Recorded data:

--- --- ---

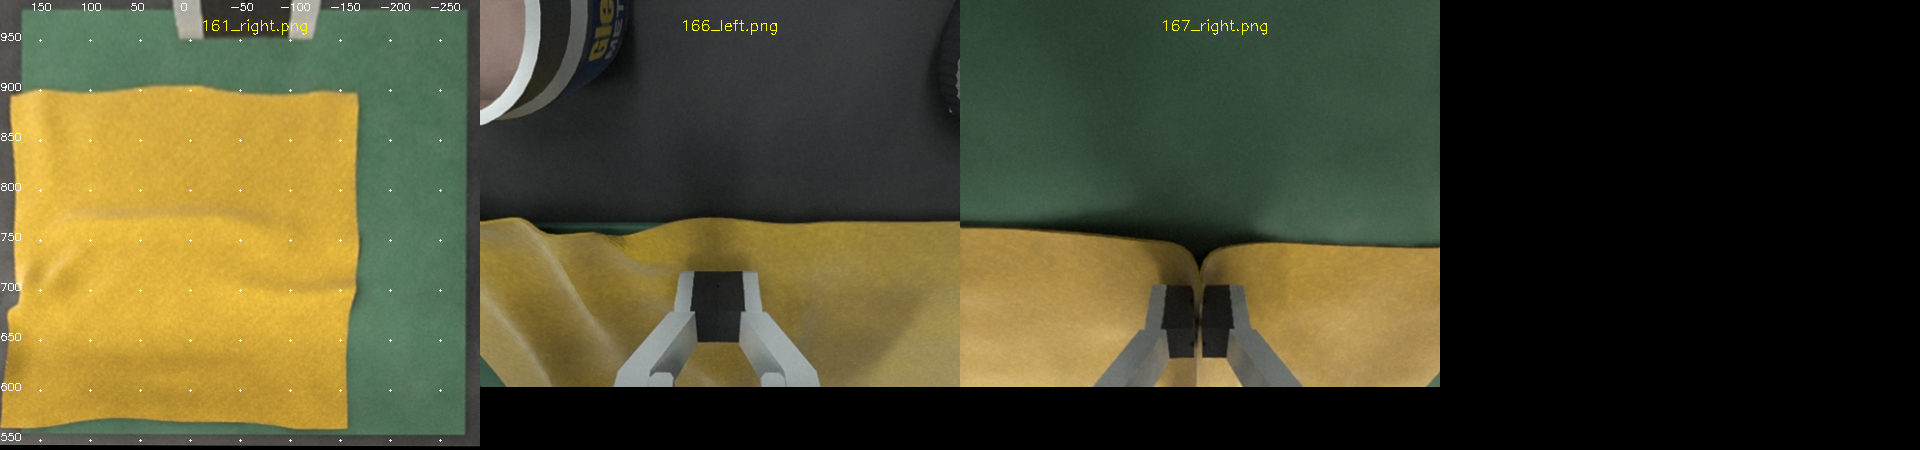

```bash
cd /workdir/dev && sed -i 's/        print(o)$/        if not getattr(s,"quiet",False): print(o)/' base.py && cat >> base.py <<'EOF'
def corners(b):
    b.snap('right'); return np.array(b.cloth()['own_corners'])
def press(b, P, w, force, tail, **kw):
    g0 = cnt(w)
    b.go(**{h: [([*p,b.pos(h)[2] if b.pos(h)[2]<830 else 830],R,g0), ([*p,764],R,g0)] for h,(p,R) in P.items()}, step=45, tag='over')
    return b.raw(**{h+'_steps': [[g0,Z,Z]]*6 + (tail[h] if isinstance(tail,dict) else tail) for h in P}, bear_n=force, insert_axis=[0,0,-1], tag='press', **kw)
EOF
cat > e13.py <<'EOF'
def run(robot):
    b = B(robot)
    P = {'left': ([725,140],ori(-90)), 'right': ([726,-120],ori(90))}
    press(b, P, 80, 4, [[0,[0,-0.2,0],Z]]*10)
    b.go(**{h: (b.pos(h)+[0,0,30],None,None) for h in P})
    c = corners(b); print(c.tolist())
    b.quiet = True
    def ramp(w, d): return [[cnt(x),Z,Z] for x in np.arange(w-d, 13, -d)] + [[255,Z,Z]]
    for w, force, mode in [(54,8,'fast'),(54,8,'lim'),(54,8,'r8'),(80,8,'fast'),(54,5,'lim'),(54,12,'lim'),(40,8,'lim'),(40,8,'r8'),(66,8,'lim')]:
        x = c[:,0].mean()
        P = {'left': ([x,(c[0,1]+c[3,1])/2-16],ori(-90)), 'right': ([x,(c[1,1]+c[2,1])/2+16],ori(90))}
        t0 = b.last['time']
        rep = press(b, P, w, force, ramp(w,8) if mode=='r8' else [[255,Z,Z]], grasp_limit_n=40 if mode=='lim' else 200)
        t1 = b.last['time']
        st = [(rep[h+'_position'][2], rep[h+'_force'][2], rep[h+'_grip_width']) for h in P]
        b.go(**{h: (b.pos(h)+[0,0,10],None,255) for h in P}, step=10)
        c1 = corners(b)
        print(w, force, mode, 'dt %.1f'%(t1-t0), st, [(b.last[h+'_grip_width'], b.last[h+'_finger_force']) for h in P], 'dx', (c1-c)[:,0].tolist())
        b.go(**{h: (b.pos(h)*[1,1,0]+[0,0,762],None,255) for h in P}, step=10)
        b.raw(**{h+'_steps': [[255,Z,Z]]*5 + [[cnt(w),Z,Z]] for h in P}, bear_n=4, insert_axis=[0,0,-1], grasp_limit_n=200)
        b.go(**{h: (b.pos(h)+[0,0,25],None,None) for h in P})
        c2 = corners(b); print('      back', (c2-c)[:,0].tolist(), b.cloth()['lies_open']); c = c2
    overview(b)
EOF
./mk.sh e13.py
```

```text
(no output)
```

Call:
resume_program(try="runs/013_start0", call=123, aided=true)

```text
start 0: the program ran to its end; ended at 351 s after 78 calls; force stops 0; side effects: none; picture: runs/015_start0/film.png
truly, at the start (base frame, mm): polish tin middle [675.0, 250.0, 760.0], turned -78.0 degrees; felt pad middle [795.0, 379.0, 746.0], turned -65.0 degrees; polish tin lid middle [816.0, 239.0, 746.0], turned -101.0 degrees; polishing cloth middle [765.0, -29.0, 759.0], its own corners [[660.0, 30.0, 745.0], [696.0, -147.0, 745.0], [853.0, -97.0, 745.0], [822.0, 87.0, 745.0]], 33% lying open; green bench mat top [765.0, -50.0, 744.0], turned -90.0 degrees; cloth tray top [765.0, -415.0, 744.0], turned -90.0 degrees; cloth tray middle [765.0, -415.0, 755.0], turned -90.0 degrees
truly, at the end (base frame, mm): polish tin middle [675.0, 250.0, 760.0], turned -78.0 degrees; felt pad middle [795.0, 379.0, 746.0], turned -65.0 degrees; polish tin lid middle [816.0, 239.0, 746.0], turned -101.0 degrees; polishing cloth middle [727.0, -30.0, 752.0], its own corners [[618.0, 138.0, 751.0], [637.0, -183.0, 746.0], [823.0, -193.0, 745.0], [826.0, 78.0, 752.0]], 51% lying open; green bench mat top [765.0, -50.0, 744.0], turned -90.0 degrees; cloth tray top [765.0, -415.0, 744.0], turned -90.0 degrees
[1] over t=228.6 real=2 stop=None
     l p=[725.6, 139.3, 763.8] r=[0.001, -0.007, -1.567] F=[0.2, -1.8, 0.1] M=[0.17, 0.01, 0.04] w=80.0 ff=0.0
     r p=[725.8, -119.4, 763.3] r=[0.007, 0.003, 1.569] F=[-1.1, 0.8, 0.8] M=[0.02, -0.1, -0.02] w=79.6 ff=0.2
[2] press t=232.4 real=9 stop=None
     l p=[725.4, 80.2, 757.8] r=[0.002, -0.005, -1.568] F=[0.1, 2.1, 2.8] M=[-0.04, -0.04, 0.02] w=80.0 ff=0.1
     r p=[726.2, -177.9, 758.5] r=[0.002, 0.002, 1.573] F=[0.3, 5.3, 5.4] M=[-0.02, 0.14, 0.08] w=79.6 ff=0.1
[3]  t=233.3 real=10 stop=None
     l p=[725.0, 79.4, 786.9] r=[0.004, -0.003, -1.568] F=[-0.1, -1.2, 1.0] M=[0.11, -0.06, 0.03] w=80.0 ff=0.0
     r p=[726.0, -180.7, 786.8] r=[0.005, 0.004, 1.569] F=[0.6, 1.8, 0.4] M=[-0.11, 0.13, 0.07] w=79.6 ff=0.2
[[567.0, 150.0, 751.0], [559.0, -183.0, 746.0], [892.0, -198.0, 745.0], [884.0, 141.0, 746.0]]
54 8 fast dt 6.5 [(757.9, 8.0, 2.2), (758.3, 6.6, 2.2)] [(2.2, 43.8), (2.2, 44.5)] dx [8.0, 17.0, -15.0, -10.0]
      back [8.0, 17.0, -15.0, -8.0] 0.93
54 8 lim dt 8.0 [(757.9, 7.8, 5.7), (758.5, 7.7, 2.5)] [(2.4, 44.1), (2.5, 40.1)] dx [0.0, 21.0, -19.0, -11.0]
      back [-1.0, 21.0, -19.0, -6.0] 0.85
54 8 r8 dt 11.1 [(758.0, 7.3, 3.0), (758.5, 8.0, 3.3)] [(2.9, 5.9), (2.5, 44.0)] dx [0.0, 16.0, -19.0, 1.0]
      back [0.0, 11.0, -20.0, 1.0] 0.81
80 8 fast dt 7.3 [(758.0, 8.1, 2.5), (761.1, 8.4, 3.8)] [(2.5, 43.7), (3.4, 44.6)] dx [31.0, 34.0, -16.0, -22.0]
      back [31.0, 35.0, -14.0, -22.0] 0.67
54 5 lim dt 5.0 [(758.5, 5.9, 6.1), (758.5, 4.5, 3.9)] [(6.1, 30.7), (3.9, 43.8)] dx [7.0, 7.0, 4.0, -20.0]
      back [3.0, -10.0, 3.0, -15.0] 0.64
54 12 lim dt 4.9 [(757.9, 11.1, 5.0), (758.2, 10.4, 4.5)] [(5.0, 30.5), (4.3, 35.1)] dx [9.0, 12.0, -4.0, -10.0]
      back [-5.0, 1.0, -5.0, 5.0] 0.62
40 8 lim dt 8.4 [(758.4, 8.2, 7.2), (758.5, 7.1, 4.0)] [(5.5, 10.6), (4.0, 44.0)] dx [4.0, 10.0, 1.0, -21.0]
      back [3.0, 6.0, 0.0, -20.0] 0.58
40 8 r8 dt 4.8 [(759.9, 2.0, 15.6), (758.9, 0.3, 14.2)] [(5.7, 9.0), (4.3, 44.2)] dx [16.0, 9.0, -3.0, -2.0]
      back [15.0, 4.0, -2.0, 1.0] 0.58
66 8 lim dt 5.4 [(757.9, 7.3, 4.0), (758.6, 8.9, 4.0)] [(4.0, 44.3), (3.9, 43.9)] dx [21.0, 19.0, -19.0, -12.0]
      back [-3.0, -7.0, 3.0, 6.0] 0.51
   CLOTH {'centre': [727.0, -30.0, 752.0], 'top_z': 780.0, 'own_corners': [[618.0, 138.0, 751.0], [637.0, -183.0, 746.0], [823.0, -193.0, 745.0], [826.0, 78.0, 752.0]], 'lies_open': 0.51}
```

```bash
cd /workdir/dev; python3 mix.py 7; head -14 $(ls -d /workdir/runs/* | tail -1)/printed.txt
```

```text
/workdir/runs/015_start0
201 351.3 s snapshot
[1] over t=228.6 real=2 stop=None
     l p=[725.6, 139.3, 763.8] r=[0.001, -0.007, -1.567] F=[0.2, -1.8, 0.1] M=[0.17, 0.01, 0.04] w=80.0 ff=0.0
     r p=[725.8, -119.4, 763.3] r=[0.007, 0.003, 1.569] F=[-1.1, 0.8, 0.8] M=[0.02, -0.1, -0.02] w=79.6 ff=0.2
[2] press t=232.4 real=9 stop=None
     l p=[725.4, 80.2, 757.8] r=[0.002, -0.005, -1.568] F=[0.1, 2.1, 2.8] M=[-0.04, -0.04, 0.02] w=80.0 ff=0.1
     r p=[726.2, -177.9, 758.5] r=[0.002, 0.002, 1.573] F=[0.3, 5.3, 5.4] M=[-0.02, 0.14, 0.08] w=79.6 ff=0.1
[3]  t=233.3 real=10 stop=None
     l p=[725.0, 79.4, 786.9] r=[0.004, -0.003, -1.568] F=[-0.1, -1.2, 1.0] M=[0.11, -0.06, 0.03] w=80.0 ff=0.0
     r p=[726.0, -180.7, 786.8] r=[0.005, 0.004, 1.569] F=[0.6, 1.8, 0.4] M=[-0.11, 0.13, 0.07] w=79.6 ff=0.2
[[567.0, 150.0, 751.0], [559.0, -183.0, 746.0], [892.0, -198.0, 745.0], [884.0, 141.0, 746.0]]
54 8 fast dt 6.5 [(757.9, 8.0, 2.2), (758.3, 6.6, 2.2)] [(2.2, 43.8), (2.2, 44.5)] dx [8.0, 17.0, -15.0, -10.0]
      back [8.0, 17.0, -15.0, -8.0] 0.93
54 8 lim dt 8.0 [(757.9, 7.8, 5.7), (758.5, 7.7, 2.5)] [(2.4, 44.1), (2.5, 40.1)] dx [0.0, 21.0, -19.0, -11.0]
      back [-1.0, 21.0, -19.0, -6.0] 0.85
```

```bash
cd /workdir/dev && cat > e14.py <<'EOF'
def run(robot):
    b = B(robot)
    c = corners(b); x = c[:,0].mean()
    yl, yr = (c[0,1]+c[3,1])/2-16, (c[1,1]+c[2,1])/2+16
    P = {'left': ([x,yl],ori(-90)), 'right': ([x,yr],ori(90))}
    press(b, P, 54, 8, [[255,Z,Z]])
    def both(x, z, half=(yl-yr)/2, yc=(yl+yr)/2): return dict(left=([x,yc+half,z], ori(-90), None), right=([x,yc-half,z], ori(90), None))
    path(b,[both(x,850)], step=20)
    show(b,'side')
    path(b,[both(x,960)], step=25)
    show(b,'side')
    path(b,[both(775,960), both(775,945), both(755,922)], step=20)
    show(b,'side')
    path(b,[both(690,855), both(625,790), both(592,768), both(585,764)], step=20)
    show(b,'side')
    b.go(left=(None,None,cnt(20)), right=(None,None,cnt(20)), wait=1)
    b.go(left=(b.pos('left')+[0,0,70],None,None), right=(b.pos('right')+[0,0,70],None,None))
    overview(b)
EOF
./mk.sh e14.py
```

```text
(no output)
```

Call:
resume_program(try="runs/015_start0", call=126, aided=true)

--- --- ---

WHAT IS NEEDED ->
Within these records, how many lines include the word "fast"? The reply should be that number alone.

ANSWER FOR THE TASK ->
4